Quinze pacientes atendidos numa tarde. Hipertensos de difícil controle, diabéticos complicados, alguns sob seus cuidados médicos havia mais de dez anos. Já passam das 20h. Cansado, entrara no consultório às 13h e não tivera nem tempo de tomar um café. É muito difícil sentir o sofrimento humano, mas definira há mais de trinta anos que essa era sua missão. É um trabalho mental e físico cansativo, mas com ele criara dois filhos e tinha um padrão de vida razoável.

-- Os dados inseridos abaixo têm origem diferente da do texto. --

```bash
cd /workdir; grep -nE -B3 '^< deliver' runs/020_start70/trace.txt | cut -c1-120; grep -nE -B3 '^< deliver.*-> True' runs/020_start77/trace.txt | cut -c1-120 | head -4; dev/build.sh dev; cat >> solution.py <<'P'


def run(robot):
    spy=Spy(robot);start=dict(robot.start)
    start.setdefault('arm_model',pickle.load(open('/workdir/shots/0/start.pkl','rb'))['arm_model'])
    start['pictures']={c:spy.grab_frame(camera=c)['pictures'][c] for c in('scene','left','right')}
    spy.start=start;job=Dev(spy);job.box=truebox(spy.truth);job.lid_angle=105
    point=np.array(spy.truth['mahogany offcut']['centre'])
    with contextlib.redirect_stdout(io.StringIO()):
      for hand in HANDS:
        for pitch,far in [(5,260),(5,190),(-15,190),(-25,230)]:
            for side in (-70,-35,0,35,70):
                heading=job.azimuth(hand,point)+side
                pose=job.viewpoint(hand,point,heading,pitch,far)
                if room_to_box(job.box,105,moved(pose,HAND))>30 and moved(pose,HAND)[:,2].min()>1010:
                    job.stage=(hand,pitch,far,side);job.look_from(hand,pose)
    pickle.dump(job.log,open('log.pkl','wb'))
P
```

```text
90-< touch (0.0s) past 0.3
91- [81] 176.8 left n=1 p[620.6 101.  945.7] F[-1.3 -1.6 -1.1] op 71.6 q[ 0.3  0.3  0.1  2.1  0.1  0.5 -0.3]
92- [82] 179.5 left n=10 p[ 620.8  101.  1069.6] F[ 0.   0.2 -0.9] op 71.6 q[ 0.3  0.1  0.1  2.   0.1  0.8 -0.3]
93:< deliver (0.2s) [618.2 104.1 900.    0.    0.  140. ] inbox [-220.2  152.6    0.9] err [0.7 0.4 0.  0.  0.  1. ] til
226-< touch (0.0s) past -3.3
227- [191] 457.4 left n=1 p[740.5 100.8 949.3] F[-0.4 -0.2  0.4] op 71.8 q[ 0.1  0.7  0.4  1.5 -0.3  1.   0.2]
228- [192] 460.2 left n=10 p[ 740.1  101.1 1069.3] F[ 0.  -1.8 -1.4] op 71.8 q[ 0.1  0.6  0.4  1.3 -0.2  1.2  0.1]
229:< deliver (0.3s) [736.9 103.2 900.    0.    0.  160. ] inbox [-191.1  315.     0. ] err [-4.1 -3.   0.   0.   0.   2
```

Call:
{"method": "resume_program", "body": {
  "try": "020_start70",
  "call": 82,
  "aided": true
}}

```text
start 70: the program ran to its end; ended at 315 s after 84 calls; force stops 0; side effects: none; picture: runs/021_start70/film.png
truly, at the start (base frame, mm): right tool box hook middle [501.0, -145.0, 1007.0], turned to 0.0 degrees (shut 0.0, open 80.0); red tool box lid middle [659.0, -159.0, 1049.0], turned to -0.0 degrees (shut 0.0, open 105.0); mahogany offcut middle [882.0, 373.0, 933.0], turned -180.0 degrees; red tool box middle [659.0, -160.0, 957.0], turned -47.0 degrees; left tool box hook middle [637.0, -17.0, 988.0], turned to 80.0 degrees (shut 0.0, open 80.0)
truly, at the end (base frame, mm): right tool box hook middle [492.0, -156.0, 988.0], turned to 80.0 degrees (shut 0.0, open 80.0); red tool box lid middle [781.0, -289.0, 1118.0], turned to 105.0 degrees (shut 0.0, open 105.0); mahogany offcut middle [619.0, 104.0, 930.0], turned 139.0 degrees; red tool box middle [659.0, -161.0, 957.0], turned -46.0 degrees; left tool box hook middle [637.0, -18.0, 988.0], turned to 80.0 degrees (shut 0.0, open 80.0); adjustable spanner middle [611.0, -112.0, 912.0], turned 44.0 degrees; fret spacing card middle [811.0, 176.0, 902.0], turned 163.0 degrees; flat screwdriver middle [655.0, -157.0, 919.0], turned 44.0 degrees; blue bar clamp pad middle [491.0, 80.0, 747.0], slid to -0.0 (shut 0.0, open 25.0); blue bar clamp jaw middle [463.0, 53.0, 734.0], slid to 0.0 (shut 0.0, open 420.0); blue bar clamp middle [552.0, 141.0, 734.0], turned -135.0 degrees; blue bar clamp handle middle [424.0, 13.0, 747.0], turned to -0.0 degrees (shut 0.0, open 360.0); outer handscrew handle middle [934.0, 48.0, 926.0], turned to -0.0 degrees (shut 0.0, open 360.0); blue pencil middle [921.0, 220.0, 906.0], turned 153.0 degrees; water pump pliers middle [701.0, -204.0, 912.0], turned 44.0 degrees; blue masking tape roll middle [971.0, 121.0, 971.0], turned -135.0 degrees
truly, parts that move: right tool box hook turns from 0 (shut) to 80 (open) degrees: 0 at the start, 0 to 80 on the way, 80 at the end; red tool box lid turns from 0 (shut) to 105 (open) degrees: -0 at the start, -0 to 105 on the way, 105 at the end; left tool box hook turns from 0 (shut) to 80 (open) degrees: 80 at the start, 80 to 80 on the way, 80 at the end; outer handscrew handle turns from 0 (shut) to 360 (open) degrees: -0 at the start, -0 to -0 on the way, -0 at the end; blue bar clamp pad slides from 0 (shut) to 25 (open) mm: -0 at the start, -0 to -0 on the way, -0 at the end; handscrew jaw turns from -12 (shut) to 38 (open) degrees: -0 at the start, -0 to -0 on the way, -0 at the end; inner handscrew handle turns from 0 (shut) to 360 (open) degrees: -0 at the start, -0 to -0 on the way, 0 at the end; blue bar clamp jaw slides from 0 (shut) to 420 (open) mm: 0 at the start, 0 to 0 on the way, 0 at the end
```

Não tão bom quanto ao dos políticos de Brasília, mas um bom padrão de vida. Tem uma casa confortável, uma poupança para algum imprevisto, paga seguro de saúde, seus filhos estudaram em boas escolas, todos têm curso superior e um bom emprego. Tudo isso passou pela sua cabeça enquanto tirava seu jaleco e apagava as luzes de seu consultório. Ah! Lembrou-se que era o dia de seu aniversário e que sua família o esperava para o jantar. Viriam os filhos e as noras, talvez algum amigo, da velha-guarda, até apareça por lá com um bom uísque ou uma garrafa de vinho.
Toma o elevador e desce respirando fundo e aliviado. Entra no carro e pensa:
- Ufa! Se tiver sorte e o trânsito colaborar, em mais 30 ou 40 minutos estarei em casa.
Sai da garagem e o primeiro semáforo, logo na esquina, se fecha. No minuto seguinte, saindo do nada, aproxima-se um pivete, ainda imberbe (calculou 14 ou 15 anos) e com a mão na cintura, de forma ameaçadora ordena:
- Ô meu, passe o seu relógio se não te apago!
Nunca entenderia sua reação, talvez estimulado pela figura esmirrada do assaltante, mas “em um piscar de olhos” acalmou-se e disse ao garoto com voz segura e serena:
- Calma, tudo bem. Veja, esse relógio eu ganhei de minha família quando fiz 50 anos. Tem um tremendo valor sentimental para mim. Você vai vendê-lo por R$50! Te dou R$ 200 para ficar com o meu relógio. Tudo bem?
- Tudo bem, mas passa logo a grana!
Abre a carteira com bastante cuidado e para surpresa vê que não tem esse dinheiro. Recebera alguns cheques e comprovantes de consultas que deixara no consultório Não se apavorou.
- Garoto, estou sem dinheiro. Vou te dar um cheque e prometo que não farei nada. Só quero ficar com meu relógio.
De forma agressiva e ameaçadora ouve o aviso:
- Ô mano! Eu te apago!
- Calma, te dou minha palavra. Posso preencher o cheque?
Assim, lentamente, com aprovação do pivete, pegou o talão de cheques e preencheu com todo cuidado: R$200.
- Ô meu, eu sei onde você trabalha e se você fizer alguma trapaça eu te apago. Vai levar chumbo.
- Fique calmo, não vou fazer nada. Posso ir?
E lá foi ele feliz por não ter perdido seu relógio. Durante o jantar contou sua proeza à família e aos seus amigos. Da esposa e filhos recebeu reprimendas pelo perigo que passara. De seus amigos, no entanto, admiração pela sua frieza. Durante a madrugada, sem conseguir dormir, teve dúvida se sua atitude fora consequência de sua frieza ou o do cansaço e da prostração do momento. Restou um sentimento misto de surpresa e admiração.
Passou acompanhar sua conta bancária e depois de dois dias o cheque fora descontado.
Mais uma experiência de sua vida, vencida com calma e confiança, como sempre o fizera.
Depois de uma semana estava ele em casa descansando depois de outro dia extenuante quando o telefone toca.
- Meu Deus, logo essa hora algum paciente vai ter problema! Justo no momento do Jornal das Dez!
Atende ao telefone.
-Alô!
-Alô. Ô mano! Você foi muito legal. Já peguei a grana. Tô telefonado porque tenho mais três relógios Rolex como o seu. Quer comprar por duzentas pilas cada?
Um frio desceu por sua espinha. Lembra-se somente que com a voz um pouco trêmula respondeu:
- Não, obrigado!
Tomou então duas atitudes: trocar o número dos telefone de casa e impedir ele que fosse publicado na lista telefônica.